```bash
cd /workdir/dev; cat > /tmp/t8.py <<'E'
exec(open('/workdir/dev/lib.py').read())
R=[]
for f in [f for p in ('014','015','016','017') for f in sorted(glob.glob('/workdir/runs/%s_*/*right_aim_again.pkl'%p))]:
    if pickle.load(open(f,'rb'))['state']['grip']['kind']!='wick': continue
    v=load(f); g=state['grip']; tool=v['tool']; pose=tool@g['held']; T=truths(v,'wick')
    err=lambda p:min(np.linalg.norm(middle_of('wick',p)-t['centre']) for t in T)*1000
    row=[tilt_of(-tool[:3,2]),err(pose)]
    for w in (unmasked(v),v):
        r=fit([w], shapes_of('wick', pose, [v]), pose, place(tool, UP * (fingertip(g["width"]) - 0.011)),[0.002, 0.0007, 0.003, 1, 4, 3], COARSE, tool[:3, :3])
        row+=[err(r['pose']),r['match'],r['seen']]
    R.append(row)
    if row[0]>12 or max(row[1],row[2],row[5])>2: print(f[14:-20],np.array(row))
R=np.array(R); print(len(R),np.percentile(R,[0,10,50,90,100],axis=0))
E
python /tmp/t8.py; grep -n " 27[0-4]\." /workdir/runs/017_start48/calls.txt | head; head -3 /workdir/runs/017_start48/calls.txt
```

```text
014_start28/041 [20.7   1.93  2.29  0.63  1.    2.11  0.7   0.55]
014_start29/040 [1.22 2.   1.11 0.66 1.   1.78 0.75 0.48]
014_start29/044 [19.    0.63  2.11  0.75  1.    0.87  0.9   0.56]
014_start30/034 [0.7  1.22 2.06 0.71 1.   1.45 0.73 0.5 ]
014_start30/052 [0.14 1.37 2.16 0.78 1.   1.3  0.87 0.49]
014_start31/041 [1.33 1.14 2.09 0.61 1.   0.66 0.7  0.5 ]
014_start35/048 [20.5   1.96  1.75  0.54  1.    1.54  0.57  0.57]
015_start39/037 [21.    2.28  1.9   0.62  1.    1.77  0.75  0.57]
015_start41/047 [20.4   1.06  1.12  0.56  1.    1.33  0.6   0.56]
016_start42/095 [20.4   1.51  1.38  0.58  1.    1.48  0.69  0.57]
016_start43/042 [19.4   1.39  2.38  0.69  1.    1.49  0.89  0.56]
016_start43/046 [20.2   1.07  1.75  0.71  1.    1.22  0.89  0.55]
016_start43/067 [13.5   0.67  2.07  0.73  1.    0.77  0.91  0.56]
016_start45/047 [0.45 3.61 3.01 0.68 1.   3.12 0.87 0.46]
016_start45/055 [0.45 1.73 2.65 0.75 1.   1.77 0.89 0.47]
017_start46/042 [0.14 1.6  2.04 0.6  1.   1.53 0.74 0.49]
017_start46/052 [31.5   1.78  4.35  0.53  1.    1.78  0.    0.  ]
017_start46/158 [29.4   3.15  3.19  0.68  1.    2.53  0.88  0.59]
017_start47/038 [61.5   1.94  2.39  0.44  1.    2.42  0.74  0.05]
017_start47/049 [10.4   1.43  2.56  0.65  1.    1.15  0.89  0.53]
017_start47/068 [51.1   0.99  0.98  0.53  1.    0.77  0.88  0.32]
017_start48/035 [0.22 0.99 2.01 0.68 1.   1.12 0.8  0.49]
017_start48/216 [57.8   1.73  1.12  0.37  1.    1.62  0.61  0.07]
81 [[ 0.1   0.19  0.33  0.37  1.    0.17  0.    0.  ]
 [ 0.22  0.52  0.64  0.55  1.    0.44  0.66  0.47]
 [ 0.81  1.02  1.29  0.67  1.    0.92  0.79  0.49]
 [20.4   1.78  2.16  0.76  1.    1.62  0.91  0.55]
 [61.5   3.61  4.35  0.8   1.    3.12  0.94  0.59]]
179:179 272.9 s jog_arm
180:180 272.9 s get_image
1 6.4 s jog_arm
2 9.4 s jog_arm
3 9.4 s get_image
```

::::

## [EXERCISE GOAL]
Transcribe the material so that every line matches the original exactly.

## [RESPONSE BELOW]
```bash
cd /workdir/dev; cat > /tmp/t8.py <<'E'
exec(open('/workdir/dev/lib.py').read())
R=[]
for f in [f for p in ('014','015','016','017') for f in sorted(glob.glob('/workdir/runs/%s_*/*right_aim_again.pkl'%p))]:
    if pickle.load(open(f,'rb'))['state']['grip']['kind']!='wick': continue
    v=load(f); g=state['grip']; tool=v['tool']; pose=tool@g['held']; T=truths(v,'wick')
    err=lambda p:min(np.linalg.norm(middle_of('wick',p)-t['centre']) for t in T)*1000
    row=[tilt_of(-tool[:3,2]),err(pose)]
    for w in (unmasked(v),v):
        r=fit([w], shapes_of('wick', pose, [v]), pose, place(tool, UP * (fingertip(g["width"]) - 0.011)),[0.002, 0.0007, 0.003, 1, 4, 3], COARSE, tool[:3, :3])
        row+=[err(r['pose']),r['match'],r['seen']]
    R.append(row)
    if row[0]>12 or max(row[1],row[2],row[5])>2: print(f[14:-20],np.array(row))
R=np.array(R); print(len(R),np.percentile(R,[0,10,50,90,100],axis=0))
E
python /tmp/t8.py; grep -n " 27[0-4]\." /workdir/runs/017_start48/calls.txt | head; head -3 /workdir/runs/017_start48/calls.txt
```

```text
014_start28/041 [20.7   1.93  2.29  0.63  1.    2.11  0.7   0.55]
014_start29/040 [1.22 2.   1.11 0.66 1.   1.78 0.75 0.48]
014_start29/044 [19.    0.63  2.11  0.75  1.    0.87  0.9   0.56]
014_start30/034 [0.7  1.22 2.06 0.71 1.   1.45 0.73 0.5 ]
014_start30/052 [0.14 1.37 2.16 0.78 1.   1.3  0.87 0.49]
014_start31/041 [1.33 1.14 2.09 0.61 1.   0.66 0.7  0.5 ]
014_start35/048 [20.5   1.96  1.75  0.54  1.    1.54  0.57  0.57]
015_start39/037 [21.    2.28  1.9   0.62  1.    1.77  0.75  0.57]
015_start41/047 [20.4   1.06  1.12  0.56  1.    1.33  0.6   0.56]
016_start42/095 [20.4   1.51  1.38  0.58  1.    1.48  0.69  0.57]
016_start43/042 [19.4   1.39  2.38  0.69  1.    1.49  0.89  0.56]
016_start43/046 [20.2   1.07  1.75  0.71  1.    1.22  0.89  0.55]
016_start43/067 [13.5   0.67  2.07  0.73  1.    0.77  0.91  0.56]
016_start45/047 [0.45 3.61 3.01 0.68 1.   3.12 0.87 0.46]
016_start45/055 [0.45 1.73 2.65 0.75 1.   1.77 0.89 0.47]
017_start46/042 [0.14 1.6  2.04 0.6  1.   1.53 0.74 0.49]
017_start46/052 [31.5   1.78  4.35  0.53  1.    1.78  0.    0.  ]
017_start46/158 [29.4   3.15  3.19  0.68  1.    2.53  0.88  0.59]
017_start47/038 [61.5   1.94  2.39  0.44  1.    2.42  0.74  0.05]
017_start47/049 [10.4   1.43  2.56  0.65  1.    1.15  0.89  0.53]
017_start47/068 [51.1   0.99  0.98  0.53  1.    0.77  0.88  0.32]
017_start48/035 [0.22 0.99 2.01 0.68 1.   1.12 0.8  0.49]
017_start48/216 [57.8   1.73  1.12  0.37  1.    1.62  0.61  0.07]
81 [[ 0.1   0.19  0.33  0.37  1.    0.17  0.    0.  ]
 [ 0.22  0.52  0.64  0.55  1.    0.44  0.66  0.47]
 [ 0.81  1.02  1.29  0.67  1.    0.92  0.79  0.49]
 [20.4   1.78  2.16  0.76  1.    1.62  0.91  0.55]
 [61.5   3.61  4.35  0.8   1.    3.12  0.94  0.59]]
179:179 272.9 s jog_arm
180:180 272.9 s get_image
1 6.4 s jog_arm
2 9.4 s jog_arm
3 9.4 s get_image
```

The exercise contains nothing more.